Call for expanding bus service as many are driving less

At a time when many are driving less and using more mass transit, Kansas City struggles to provide basic bus service.

A special city council committee studying funding for transit heard a presentation Thursday from Kansas City Area Transportation Authority officials.

The council committee was formed to study and recommend how funds from a city sales tax would be allotted among transit options like buses, the coming streetcars and road maintenance.

No matter if the KCATA gets 95 percent of the tax for buses or the current 87 percent or so, projections are grim, said Mark Huffer, KCATA general manager.

The sales tax revenue grows at maybe 1 percent a year and bus expenses increase by 2.5 percent and a reserve fund that helps keep the buses running will be gone by about 2018.

And already, he said, “There’s more demand than what we currently provide.”

Transit advocates testified that the city should be looking at how to expand bus services – not how to limply maintain them.

Meanwhile, Huffer says riders from 20 to 35 are his fastest growing demographic.

“That’s the next generation of leaders and they’re going to be looking for cities with viable transportation,” he said in an interview.

He told the committee, “Every time there is a study Kansas City is at the bottom in terms of access to jobs by transit.”

National studies show that from 2001 to 2009, the average number of miles driven a year dropped 23 percent for people ages 16 to 34.

At the same time, people over 55 – a growing number of the boomer generation – tend to drive less and use more public transportation.
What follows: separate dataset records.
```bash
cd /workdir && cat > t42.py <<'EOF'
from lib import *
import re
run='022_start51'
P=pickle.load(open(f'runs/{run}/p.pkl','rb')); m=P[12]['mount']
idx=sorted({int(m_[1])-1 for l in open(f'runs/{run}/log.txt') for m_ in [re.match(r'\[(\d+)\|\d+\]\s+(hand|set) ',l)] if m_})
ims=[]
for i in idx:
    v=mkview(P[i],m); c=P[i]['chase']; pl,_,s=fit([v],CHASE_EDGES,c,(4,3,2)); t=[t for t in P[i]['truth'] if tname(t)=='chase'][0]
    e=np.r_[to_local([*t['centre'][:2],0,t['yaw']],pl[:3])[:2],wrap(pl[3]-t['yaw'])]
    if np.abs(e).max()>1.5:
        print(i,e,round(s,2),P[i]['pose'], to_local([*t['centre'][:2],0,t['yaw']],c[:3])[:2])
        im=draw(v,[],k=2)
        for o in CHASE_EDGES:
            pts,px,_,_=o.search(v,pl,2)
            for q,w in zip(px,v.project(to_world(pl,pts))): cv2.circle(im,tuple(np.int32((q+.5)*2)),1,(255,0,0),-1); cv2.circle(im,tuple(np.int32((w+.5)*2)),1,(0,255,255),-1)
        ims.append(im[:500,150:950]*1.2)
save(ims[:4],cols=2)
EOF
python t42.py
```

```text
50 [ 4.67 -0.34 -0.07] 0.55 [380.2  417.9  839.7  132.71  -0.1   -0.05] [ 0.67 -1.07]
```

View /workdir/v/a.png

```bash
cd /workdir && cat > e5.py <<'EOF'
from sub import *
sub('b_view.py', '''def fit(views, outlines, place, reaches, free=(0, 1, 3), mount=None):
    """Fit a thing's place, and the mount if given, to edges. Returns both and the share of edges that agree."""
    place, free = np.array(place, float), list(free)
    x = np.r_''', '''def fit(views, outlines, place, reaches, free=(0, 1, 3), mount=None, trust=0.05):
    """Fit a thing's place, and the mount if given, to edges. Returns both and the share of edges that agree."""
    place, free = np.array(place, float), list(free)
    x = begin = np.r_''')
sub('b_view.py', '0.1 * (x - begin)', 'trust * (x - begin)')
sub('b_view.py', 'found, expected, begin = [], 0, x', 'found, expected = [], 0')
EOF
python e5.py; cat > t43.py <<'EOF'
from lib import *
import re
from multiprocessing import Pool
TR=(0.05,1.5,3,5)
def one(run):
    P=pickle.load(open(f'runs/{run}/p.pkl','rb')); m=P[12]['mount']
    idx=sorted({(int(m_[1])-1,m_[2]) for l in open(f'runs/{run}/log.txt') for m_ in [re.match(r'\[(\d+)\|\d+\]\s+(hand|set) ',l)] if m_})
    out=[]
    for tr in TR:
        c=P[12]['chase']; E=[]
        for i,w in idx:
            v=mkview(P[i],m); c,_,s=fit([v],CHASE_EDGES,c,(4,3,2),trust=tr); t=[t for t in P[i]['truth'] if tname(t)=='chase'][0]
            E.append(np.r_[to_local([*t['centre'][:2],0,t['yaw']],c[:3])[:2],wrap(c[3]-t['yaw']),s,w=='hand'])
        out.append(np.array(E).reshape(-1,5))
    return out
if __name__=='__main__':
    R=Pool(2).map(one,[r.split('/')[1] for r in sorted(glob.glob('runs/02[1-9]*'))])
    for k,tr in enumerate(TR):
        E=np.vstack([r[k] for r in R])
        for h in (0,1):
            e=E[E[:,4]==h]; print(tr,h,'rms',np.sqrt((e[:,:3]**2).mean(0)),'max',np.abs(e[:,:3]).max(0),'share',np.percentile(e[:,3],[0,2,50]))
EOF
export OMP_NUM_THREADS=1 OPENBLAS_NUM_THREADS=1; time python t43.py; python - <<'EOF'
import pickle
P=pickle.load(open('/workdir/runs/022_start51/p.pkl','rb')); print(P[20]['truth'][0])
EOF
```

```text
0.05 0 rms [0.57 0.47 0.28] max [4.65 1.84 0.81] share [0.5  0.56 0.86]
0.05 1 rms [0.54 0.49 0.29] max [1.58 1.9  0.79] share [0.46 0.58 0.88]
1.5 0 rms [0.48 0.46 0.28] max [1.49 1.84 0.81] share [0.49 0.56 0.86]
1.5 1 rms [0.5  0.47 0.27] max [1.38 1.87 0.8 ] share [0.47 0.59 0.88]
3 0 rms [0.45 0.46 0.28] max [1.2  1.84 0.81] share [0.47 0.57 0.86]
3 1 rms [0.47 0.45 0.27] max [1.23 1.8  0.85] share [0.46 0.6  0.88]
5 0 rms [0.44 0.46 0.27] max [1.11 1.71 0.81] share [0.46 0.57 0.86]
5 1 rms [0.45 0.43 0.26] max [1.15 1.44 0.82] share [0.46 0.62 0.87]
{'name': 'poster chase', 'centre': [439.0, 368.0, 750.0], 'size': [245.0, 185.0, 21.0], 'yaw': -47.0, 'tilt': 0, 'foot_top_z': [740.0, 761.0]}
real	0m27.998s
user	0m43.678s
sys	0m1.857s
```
Kansas City contracts with the KCATA to operate buses, provides 92 percent of its local funding and is the only governmental entity that has a dedicated tax to pay KCATA.

Yet Kansas City has only three representatives on the 10-member KCATA board.

Councilman Ed Ford said, “I think that has always been a sore point among elected officials of Kansas City.”

At the same time, Ford said, KCATA would be the logical entity to coordinate transit operations area wide involving buses, streetcars and other options.

Huffer agreed that some such coordination is needed.

In an interview, he also said it would be make sense for Jackson County and other counties to use county taxes to help fund a coordinated bus system throughout the area.